Почему это случилось со мной? Почему? Может, это знамение свыше? Пора, мол, менять, Анатолий, профессиональное амплуа. Для того и сберег меня от погибели, чтобы использовать в новой роли. Только в какой? Чей голос я слышал в момент аварии и потом во сне? Из жизненного опыта твердо знал: если хочешь и можешь верить в чудо – верь: не хочешь и не можешь – найди рациональное объяснение. А что на свете много явлений, которые представляются нам сверхъестественными, а после находят научное разъяснение, так это давно известно. Откуда же этот глас? Может, я – избранный?
Посттравматический синдром.
Пусть горько, больно, обидно, но великая цель требовала великих жертв. Эта мысль укрепила дух только на вечер, а ночь опять провел, как в бреду. Лишь сознание прикорнет на мгновение, тут же вижу малышей под колесами и следом акробатические виражи на машине в заоблачной невесомости. Когда окончательно проснулся, подумал – врача надо вызвать. Но как позвонить с мобильного в «Скорую» не знал. Сел на диване, опустив изуродованные ступни на пол, и горько покачал головой. По щекам, капая на пол, текли слезы, но я этого не замечал. Или не хотел обращать внимания. Однако увидел, как за окном кружатся снежинки – зима не сдавалась.
Позавтракав быстрорастворимой лапшой из пакета, лег и уснул. Уснул и снова увидел сон. Разумеется, неприятный, потому что жизнь начиналась тяжелая, и хорошим снам неоткуда браться. Но этот сон был совсем уж из ряда вон, так что и пересказывать не хочется. Не хочется, но придется – иначе непонятно будет, как я эти дни жил.
Приснилось мне кладбище наше увельское – рядом с двумя могилами яма разрытая, гроб открытый, в гробу я. На лавочке сидят покойные ныне мама и папа, в стороне плачет здравствующая сестра, тычет пальцем в пустую яму, жалуется родителям:
– Это мое место, он без очереди лезет.
Из гроба я:
– Скорей приколачивайте крышку, опускайте и засыпайте – вам со мной будет лучше…
Тут надобно пояснить, что после смерти мамы (папа умер годами раньше), дом родительский продали, и я стал бездомным.
Мама:
– А я тебе говорила: вот помру, выгонит тебя сестра из дому.
Так и случилось.
– Сынок, – сказал папа глухо, – ты обещал книгу обо мне написать. Написал? Всю жизнь на вас, паразитов, положил, и никакой благодарности.
– Ты что ругаешься? – ахнула мама. – В кои веки семьей собрались, а ты аркаешься.

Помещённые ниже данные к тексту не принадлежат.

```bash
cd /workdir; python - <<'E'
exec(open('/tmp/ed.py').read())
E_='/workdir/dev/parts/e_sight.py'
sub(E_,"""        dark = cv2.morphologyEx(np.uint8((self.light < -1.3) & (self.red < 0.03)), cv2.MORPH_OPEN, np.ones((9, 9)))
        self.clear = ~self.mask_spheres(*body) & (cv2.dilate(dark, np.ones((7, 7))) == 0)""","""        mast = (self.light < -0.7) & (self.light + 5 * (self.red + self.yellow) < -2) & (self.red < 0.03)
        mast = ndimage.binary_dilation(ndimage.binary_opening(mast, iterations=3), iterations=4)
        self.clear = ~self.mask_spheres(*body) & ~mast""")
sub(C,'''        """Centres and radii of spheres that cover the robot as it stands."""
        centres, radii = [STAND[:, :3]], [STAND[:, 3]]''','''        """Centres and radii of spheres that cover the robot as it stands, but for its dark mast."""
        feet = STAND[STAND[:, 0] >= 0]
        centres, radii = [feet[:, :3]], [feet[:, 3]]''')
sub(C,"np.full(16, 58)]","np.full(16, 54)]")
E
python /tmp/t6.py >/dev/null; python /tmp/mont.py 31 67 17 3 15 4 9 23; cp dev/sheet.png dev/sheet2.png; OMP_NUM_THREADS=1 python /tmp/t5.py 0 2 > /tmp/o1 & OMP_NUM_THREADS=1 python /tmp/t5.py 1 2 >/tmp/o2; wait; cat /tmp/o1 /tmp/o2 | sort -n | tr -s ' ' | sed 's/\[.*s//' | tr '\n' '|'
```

Мамина речь аппетит разбудила:
– Сейчас бы жареной картошечки с луком.
И все разом на сестру посмотрели.
Она вдруг прикинулась пьяной (наша трезвенница?!) и немузыкально запела:
– Как у-па-ительны в России вечера!
Вечер между тем был волшебный. Хоть и темноватый из-за низкой облачности, но свежий, наполненный ароматом сирени.
Положение было двусмысленное, ужасное, и с каждой минутой делалось все невыносимей. Но, положа руку на сердце: могила – то ли самое место, из-за которого стоит драться? Или по принципу: раз кому-то нужна, стало быть, и мне туда. Совковый принцип!
Усилием воли изгнав из организма всякое трепетание, я изготовился к бою с сестрой за место в гробу – дом продала, но уж эту-то домовину я отстою. Здесь впервые за тягостный сон ощутил нечто наподобие душевного подъема или, говоря по другому, озарения – конечно, мне, покалеченному, с нею не справиться, так её надо обмануть. Но как это сделать?
Увы. Бывают обстоятельства, над которыми не властен даже человек изобретательный и умный, коим я себя мнил. Каким-то неуловимым движением, а может, микро провалом во времени, сестра оказалась рядом и выкинула меня из гроба, как куль, методом кантовки. Взмахнув руками и прокрутившись пару раз вокруг собственной оси, рухнул в яму.
Когда верчение перед глазами закончилось, я ощутил не боль, а онемение всех членов – как говорится: ни рукой, ни ногой не шевельнуть. Может быть, это был шок? А, вспомнил – это ведь сон, но уж больно хреновый.